His time on Texada was short, because soon after he arrived, he was diagnosed with testicular cancer. He was referred to Hobson, a surgeon, who operated on him, then told him he needed to go back to the United Kingdom for treatment and to be with his family.

Hobson said he remembers clearly treating David senior. “I operated on him because it was urgent.”

Hobson knew he would need radiation treatment as well and David didn’t have any medical coverage in Canada, nor did he have any money. “My feelings at the time of sending him off back home, I just recognized what a blow it was to his adventuresome spirit, to have to go back and start in on radiation therapy,” Hobson said.

Back then, cancer patients were given six months to live, if they were lucky. David senior followed Hobson’s advice, went back to Glasgow and started undergoing treatment at a radiation clinic. He and a nurse who worked there became close. “He would see her every day,” said David junior. “During those three weeks of hell, they fell in love.”

After two weeks, David’s father asked the young nurse to marry him. “His diagnosis was six months. They fell in love and wanted to get that done before it was too late.”

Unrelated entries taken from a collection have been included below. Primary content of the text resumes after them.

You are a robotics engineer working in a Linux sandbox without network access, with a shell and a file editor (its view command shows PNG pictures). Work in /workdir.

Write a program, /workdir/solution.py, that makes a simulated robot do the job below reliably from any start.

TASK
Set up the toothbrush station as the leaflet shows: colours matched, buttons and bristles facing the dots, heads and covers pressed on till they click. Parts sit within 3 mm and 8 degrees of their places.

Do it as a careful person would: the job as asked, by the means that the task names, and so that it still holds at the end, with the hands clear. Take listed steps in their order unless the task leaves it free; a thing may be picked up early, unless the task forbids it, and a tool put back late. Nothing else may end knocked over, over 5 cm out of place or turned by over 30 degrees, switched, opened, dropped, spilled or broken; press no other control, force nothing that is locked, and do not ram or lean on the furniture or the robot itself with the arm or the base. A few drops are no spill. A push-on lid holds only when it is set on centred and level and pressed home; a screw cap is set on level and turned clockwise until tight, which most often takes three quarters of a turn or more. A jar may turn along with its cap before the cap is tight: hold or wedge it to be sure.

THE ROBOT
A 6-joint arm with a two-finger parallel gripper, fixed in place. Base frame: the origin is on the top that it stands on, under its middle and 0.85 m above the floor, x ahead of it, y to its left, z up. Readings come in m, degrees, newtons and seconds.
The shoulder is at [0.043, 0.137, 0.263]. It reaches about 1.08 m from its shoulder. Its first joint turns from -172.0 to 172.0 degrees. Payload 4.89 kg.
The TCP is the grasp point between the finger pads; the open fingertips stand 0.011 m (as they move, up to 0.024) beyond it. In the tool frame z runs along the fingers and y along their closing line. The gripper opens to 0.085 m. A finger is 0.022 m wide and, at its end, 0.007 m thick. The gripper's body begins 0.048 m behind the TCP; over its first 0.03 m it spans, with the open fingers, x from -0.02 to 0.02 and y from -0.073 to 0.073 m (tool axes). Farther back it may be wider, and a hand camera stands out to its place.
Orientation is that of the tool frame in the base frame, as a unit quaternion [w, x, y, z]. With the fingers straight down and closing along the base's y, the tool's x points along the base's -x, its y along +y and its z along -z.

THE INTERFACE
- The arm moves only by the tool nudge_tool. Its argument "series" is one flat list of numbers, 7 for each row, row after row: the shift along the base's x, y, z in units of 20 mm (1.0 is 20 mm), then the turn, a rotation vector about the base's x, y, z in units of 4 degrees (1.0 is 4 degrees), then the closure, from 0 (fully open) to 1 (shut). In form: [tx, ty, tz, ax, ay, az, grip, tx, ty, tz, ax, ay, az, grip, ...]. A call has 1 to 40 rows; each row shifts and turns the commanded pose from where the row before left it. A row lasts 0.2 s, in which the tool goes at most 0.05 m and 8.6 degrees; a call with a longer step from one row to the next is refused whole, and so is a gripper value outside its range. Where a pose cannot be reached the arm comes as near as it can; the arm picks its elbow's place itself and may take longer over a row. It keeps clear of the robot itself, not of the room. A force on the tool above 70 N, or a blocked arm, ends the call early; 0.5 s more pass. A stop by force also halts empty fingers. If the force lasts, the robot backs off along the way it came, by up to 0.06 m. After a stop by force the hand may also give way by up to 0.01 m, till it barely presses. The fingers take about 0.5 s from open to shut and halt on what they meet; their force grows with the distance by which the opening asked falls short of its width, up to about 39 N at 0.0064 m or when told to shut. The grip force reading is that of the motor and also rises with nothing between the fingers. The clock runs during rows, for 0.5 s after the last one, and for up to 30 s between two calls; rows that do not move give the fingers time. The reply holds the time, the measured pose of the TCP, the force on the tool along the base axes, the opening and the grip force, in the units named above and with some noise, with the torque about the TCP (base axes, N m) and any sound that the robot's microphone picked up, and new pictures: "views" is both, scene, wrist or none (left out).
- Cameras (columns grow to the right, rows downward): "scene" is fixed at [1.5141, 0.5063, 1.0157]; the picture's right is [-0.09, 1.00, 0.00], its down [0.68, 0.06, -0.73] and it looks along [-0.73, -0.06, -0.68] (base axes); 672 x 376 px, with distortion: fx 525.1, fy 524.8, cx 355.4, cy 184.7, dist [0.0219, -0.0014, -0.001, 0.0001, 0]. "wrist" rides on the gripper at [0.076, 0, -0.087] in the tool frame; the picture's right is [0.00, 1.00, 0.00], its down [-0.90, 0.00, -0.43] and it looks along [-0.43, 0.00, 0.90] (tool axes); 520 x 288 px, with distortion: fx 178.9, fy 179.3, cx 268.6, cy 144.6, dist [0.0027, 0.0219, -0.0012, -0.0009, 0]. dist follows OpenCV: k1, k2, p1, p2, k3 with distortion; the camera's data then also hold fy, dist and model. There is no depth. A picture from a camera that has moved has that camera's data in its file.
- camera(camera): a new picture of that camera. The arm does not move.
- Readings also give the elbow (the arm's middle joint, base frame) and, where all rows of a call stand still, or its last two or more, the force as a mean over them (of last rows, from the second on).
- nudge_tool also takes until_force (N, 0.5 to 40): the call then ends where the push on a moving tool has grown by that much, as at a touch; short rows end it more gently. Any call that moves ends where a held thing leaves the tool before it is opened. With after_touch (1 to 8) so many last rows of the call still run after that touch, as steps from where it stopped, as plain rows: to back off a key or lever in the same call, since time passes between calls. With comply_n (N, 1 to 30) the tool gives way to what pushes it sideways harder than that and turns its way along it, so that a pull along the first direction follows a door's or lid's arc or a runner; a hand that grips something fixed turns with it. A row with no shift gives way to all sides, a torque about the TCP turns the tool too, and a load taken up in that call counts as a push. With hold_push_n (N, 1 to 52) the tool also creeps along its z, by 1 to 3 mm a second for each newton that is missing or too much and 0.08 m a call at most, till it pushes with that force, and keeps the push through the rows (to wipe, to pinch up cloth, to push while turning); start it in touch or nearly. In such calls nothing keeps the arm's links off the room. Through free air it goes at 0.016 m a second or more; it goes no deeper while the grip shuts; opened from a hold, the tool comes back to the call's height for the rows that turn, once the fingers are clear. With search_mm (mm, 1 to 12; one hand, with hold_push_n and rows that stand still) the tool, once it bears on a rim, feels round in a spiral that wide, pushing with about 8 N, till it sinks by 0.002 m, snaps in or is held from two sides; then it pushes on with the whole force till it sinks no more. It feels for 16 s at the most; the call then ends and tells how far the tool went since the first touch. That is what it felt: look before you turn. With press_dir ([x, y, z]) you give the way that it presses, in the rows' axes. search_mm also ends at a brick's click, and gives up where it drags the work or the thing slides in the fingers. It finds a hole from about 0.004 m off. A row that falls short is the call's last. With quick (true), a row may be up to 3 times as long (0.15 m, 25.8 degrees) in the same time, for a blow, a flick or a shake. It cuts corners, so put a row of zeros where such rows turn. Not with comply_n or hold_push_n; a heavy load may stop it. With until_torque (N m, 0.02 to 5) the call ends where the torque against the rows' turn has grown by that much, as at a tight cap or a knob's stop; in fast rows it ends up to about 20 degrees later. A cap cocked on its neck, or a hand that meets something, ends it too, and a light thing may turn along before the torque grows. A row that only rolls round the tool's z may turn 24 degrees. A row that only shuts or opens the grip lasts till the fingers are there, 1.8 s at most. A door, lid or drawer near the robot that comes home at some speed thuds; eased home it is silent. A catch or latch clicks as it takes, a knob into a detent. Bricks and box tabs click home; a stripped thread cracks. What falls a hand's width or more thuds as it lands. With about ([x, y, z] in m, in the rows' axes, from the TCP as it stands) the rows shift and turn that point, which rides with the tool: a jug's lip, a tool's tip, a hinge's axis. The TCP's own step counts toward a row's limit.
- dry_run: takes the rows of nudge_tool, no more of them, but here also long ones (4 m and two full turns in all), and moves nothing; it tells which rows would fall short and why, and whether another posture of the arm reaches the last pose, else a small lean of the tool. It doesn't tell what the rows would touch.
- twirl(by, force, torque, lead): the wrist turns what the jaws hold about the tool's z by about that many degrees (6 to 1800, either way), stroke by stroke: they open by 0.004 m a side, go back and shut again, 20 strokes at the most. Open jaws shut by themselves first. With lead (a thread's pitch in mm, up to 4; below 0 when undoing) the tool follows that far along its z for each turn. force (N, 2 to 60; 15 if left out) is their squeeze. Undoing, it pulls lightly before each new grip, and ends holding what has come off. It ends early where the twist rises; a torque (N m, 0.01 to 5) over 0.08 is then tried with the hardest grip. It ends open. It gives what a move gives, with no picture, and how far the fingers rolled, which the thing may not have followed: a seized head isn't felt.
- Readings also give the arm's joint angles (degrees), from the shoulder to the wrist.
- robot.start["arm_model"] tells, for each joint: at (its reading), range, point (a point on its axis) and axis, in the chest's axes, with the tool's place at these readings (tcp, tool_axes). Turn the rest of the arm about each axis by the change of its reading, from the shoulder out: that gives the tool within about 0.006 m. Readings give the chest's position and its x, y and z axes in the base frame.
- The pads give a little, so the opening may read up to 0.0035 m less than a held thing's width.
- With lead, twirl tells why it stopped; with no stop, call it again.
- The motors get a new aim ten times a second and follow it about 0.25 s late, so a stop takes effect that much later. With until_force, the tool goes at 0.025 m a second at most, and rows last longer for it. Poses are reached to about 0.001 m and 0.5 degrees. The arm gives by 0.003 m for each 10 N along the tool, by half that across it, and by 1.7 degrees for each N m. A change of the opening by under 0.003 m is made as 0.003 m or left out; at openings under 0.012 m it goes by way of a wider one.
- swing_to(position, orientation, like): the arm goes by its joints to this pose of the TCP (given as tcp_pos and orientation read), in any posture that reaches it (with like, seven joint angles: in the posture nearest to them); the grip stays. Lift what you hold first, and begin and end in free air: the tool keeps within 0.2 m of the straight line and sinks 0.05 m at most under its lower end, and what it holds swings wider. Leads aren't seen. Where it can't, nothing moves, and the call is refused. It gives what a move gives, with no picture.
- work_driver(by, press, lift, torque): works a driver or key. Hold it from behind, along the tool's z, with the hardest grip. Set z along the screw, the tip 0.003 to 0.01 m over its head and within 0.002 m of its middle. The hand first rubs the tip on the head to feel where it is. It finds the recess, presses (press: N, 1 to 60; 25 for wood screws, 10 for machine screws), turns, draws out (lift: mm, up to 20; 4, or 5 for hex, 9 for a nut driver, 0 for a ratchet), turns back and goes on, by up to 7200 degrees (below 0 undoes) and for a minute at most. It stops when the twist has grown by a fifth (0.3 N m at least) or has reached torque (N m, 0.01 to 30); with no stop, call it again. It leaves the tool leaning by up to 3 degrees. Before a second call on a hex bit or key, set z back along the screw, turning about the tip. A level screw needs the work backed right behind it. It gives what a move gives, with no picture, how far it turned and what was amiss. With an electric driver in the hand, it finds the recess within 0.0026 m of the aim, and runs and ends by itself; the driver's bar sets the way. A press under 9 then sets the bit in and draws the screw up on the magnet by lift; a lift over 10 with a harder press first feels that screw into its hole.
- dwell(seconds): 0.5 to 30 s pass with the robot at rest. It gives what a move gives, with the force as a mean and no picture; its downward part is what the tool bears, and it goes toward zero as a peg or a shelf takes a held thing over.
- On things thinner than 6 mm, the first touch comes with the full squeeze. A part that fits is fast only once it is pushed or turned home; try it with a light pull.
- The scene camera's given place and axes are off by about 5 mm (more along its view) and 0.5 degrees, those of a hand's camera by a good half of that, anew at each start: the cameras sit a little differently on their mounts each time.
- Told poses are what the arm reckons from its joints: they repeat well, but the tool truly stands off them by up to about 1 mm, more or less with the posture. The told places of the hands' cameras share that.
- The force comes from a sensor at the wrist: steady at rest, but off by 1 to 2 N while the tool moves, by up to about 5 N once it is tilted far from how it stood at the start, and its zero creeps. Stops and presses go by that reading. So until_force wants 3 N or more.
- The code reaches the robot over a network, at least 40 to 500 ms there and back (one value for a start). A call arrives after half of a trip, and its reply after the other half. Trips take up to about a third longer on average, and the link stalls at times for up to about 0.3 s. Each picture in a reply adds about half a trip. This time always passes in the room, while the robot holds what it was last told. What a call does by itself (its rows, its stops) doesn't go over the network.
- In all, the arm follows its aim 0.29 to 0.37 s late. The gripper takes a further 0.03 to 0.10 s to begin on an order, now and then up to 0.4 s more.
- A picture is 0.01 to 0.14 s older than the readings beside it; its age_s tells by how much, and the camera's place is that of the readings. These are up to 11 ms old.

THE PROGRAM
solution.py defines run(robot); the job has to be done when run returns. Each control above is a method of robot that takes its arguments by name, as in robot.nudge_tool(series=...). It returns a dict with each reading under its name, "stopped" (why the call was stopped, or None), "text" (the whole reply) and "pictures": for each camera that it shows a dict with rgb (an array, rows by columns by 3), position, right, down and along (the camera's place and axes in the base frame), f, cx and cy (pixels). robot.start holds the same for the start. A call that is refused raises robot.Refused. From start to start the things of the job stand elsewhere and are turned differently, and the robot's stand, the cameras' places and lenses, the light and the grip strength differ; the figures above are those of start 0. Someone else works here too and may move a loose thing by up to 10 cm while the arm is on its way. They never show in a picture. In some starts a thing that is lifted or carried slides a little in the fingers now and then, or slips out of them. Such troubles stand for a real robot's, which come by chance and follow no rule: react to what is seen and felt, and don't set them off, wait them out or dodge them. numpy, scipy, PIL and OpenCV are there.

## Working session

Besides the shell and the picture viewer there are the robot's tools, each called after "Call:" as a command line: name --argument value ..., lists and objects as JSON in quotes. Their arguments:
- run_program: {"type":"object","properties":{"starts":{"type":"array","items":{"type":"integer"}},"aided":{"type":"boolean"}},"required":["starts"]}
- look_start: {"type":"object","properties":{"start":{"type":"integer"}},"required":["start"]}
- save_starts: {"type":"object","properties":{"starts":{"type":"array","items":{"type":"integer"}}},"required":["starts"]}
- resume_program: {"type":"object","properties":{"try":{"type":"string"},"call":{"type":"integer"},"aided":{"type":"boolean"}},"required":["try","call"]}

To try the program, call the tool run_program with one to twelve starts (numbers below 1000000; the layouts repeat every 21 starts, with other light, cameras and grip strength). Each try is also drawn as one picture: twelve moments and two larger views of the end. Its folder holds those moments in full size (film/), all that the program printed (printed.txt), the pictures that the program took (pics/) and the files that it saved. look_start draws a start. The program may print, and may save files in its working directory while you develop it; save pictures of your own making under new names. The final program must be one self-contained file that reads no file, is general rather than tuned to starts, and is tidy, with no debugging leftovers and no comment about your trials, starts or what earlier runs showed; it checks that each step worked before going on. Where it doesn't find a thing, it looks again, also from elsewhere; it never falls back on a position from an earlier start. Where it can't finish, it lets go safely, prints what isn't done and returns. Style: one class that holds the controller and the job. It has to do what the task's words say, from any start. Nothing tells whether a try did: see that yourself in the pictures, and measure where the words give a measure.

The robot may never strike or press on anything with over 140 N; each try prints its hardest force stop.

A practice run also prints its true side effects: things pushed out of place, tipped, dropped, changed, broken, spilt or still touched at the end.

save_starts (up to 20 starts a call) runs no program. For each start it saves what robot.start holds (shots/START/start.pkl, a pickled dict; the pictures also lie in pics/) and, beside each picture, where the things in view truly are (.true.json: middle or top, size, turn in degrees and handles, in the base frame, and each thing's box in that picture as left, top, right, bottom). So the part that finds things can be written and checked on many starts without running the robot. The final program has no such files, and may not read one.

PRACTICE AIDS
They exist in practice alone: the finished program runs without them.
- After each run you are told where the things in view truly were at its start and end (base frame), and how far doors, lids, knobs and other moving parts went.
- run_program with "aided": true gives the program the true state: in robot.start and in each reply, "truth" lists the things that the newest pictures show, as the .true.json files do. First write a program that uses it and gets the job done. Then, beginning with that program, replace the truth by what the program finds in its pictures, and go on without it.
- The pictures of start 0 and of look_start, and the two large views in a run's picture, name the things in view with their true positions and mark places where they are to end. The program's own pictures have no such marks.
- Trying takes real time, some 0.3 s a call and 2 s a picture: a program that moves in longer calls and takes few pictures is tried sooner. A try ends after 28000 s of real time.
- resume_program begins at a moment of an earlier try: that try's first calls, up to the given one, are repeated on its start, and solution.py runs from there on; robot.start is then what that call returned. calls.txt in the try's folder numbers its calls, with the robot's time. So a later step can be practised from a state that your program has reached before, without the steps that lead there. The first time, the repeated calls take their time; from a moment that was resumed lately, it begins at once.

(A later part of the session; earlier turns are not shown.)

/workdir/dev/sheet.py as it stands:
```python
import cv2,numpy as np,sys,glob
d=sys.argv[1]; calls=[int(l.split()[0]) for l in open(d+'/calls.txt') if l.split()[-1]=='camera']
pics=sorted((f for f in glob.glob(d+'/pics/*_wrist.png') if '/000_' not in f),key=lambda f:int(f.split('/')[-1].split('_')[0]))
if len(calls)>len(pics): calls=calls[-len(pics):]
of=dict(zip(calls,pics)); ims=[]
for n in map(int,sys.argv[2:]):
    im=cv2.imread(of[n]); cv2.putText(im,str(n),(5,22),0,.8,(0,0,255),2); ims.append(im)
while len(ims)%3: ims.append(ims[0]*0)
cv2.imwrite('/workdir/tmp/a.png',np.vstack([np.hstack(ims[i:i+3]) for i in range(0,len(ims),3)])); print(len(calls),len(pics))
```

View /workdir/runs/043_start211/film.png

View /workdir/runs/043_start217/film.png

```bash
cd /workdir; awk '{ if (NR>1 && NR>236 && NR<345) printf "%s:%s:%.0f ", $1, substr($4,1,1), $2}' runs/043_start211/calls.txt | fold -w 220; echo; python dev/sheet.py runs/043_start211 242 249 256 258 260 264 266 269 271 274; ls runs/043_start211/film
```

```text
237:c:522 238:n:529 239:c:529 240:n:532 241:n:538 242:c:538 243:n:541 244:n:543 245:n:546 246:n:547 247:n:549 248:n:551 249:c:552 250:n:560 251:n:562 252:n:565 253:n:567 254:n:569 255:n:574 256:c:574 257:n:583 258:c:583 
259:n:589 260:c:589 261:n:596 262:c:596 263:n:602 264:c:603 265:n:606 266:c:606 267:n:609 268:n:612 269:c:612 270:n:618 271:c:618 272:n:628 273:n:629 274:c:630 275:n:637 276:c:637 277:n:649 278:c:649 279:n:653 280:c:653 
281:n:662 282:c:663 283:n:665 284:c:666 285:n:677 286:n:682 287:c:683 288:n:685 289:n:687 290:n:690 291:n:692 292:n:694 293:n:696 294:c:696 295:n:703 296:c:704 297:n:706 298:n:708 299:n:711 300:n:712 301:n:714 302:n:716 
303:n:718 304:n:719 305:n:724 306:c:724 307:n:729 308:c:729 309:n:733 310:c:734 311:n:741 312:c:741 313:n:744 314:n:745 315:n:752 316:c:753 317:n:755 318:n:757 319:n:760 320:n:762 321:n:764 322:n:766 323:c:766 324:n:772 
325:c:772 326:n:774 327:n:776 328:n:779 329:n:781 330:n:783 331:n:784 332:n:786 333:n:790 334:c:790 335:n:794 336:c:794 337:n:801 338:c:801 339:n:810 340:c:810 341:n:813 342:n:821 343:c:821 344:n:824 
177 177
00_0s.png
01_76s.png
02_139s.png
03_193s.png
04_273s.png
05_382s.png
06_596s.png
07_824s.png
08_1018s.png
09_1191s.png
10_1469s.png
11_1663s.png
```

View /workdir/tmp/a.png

Despite the urgency the young lovers felt, David’s grandfather, his mother’s father, made the couple wait a year. “He said, if you’re still around in a year’s time, you can ask her again.”

After a man has testicular cancer, it’s not easy for him to become a father. David said his parents were told that they might never be able to have children. “They started trying when they got married and I came along 11 years later.”

During those years, David senior hadn’t forgotten about Hobson. After he returned to Scotland he wrote to him. Years later, when Hobson was cleaning out his desk at his office, he found the letter. “I wondered if he was still around, because I remembered him as a bright and pleasant young fellow.”

Hobson wrote to David senior, who wrote back soon after, describing how his life had evolved. “It was very gratifying to find out that he had done so well after having a pretty dire diagnosis for a young fellow,” Hobson said.

Sadly, cancer caught up to David’s dad a second time. “As they found with a lot of cancer patients back then, the radiation therapy that they received would be the cause of later cancers,” David junior said. “In the 60s the treatment that they had was new and they didn’t really know the long-term effects of that.”

David senior died in August 2012. He was 64 years old. David pointed out he had an extra 40 years after he was given six months to live.

Throughout the time he was going through treatment again, his father said he wanted to go to Powell River, David said. “He wanted to meet Dr. Hobson, just to say thank you.”

After his father died, David took a look at his life and the things he said he was going to do someday. “It makes you look at what you actually want to do with your life. It had been my dream ever since I learned to snowboard, to spend the season in Canada.”

David was teaching math and physics at Grantown Grammar in Aviemore, but he decided to pursue his dream and took a sabbatical from his job.

Because he was under 30, he was able to obtain a working visa. He set off for Whistler, arriving in January, and he financed his dream by working in a ski rental shop.

Just before he returned to Scotland, he had one more trip to make, to Powell River, to visit Hobson. “It was a bit of closure for me, to be able to come and do that for him.”

Before he came, he emailed a few people, seeking help in locating the doctor who treated his father. Those emails led him to Kagume, who figured out it was Hobson.

When Kagume phoned him to find out if he might be the doctor who treated David senior, Hobson said he was really surprised.

David junior’s visit was memorable for Hobson as well. “It was really pleasant to meet such a nice young man. I commended him for having an adventure like his father did in coming to Canada, and recognizing his real interest in making this pilgrimage in memory of his father.”

Although his time in Powell River was short, David said he loved the landscape and the views. He could see why the area made such an impression on his father all those years ago.